Bulukumba – Setiap tanggal 28 Oktober, bangsa Indonesia memperingati Hari Sumpah Pemuda—momen bersejarah yang menegaskan tekad generasi muda untuk bersatu demi kemerdekaan dan kemajuan bangsa. Namun, semangat itu tak seharusnya berhenti di masa lalu. Ia harus hidup, tumbuh, dan bertransformasi dalam tindakan nyata generasi hari ini—terutama perempuan muda yang memegang peran penting dalam kemajuan daerahnya.
Di Bulukumba, semangat Sumpah Pemuda kini menemukan makna baru dalam perjuangan perempuan muda yang berani, cerdas, dan berdaya. Mereka hadir bukan sekadar sebagai penerus sejarah, tetapi sebagai pencipta sejarah baru untuk Butta Panrita Lopi tercinta.
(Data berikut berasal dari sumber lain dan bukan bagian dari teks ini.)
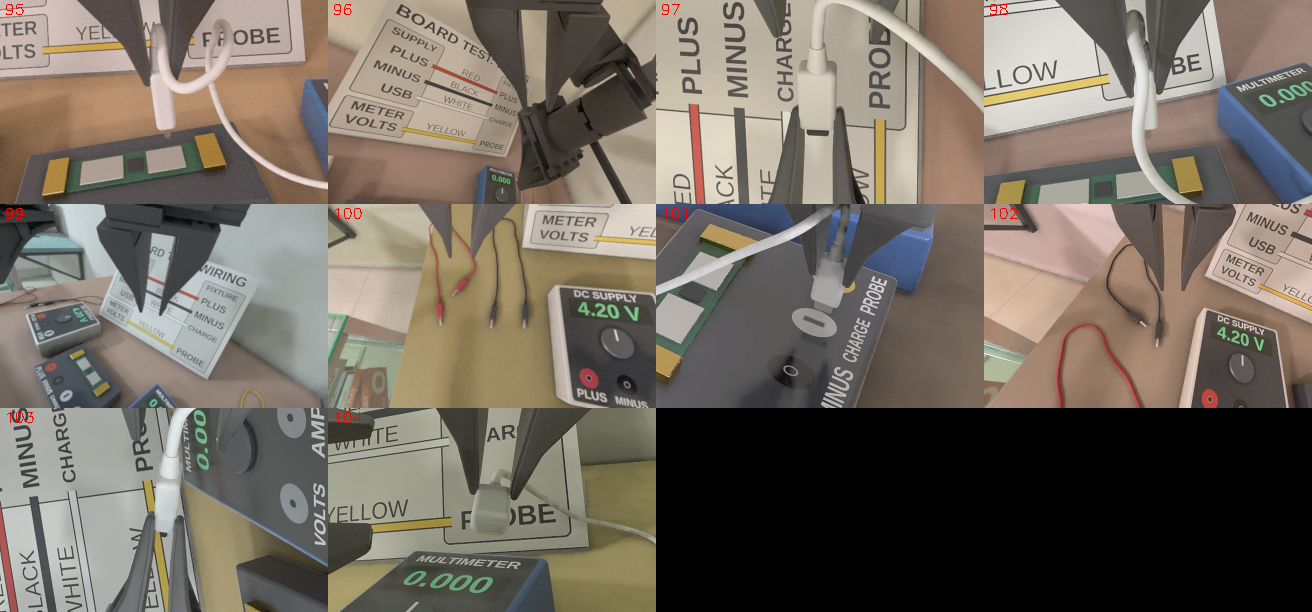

Tahun 2025 menjadi masa penuh tantangan sekaligus peluang. Dunia digital yang berkembang pesat membuka ruang luas bagi perempuan untuk berkarya, berbisnis, dan berjejaring. Namun di balik peluang itu, masih berdiri tembok sosial yang membatasi ruang gerak perempuan—mulai dari bias gender hingga kekerasan berbasis gender yang belum sepenuhnya sirna.
Dalam kondisi seperti ini, perempuan muda Bulukumba ditantang untuk tidak hanya menjadi penonton, tetapi pelaku utama dalam perubahan sosial dan ekonomi. Semangat mereka sejatinya merupakan kelanjutan dari ruh Sumpah Pemuda: semangat untuk bersatu dan berdaya.
Jika pemuda tahun 1928 bersatu untuk Indonesia, maka perempuan muda Bulukumba kini bersatu untuk Bulukumba membangun daerah dengan pengetahuan, kreativitas, dan keberanian.
Sebagaimana pesan R.A. Kartini, “Jangan biarkan kegelapan membuatmu berhenti melangkah, karena setiap langkah kecilmu adalah cahaya.” Kalimat ini terasa hidup di tengah banyaknya kisah inspiratif dari perempuan muda Bulukumba: ada guru yang mengabdikan diri di pelosok, wirausaha yang menggerakkan ekonomi lokal lewat UMKM digital, seniman yang memperkenalkan budaya Bulukumba ke pentas nasional, hingga aktivis sosial yang memperjuangkan kesetaraan dan pemberdayaan.
Mereka adalah wajah baru semangat Sumpah Pemuda berjuang tanpa pamrih, berdaya tanpa harus meninggalkan jati diri. Namun, perjuangan mereka tidak boleh berjalan sendiri. Diperlukan kolaborasi lintas gender dan lintas generasi agar perempuan muda memiliki ruang aman dan dukungan moral untuk tumbuh.
Seperti kata Nelson Mandela, “Ketika perempuan berdaya, masyarakat menjadi lebih bebas.” Memberdayakan perempuan berarti membebaskan potensi daerah dari belenggu ketimpangan.
Semangat Sumpah Pemuda tidak akan berarti jika hanya menjadi slogan tahunan. Ia harus diwujudkan dalam aksi nyata dalam kolaborasi, karya, dan keberanian untuk memimpin. Perempuan muda Bulukumba harus terus menyalakan api perubahan melalui pendidikan, seni, teknologi, dan pengabdian sosial.
Bulukumba akan semakin maju jika generasi mudanya bersatu, saling menghargai, dan bergerak bersama tanpa sekat gender. Karena sejatinya, cinta terhadap Bulukumba bukan sekadar kata, tetapi tindakan nyata untuk menjaga dan memajukan tanah kelahiran.
Dan ketika perempuan muda Bulukumba berani berdiri, bersuara, dan berkarya di sanalah semangat Sumpah Pemuda benar-benar hidup. Bukan hanya untuk Indonesia, tetapi untuk Bulukumba yang setara, maju, dan berdaya.
Penulis: Andi Tenri Abeng, S.Pd., M.Pd Sekretaris Cabang Koalisi Perempuan Indonesia (KPI) Cabang Bulukumba.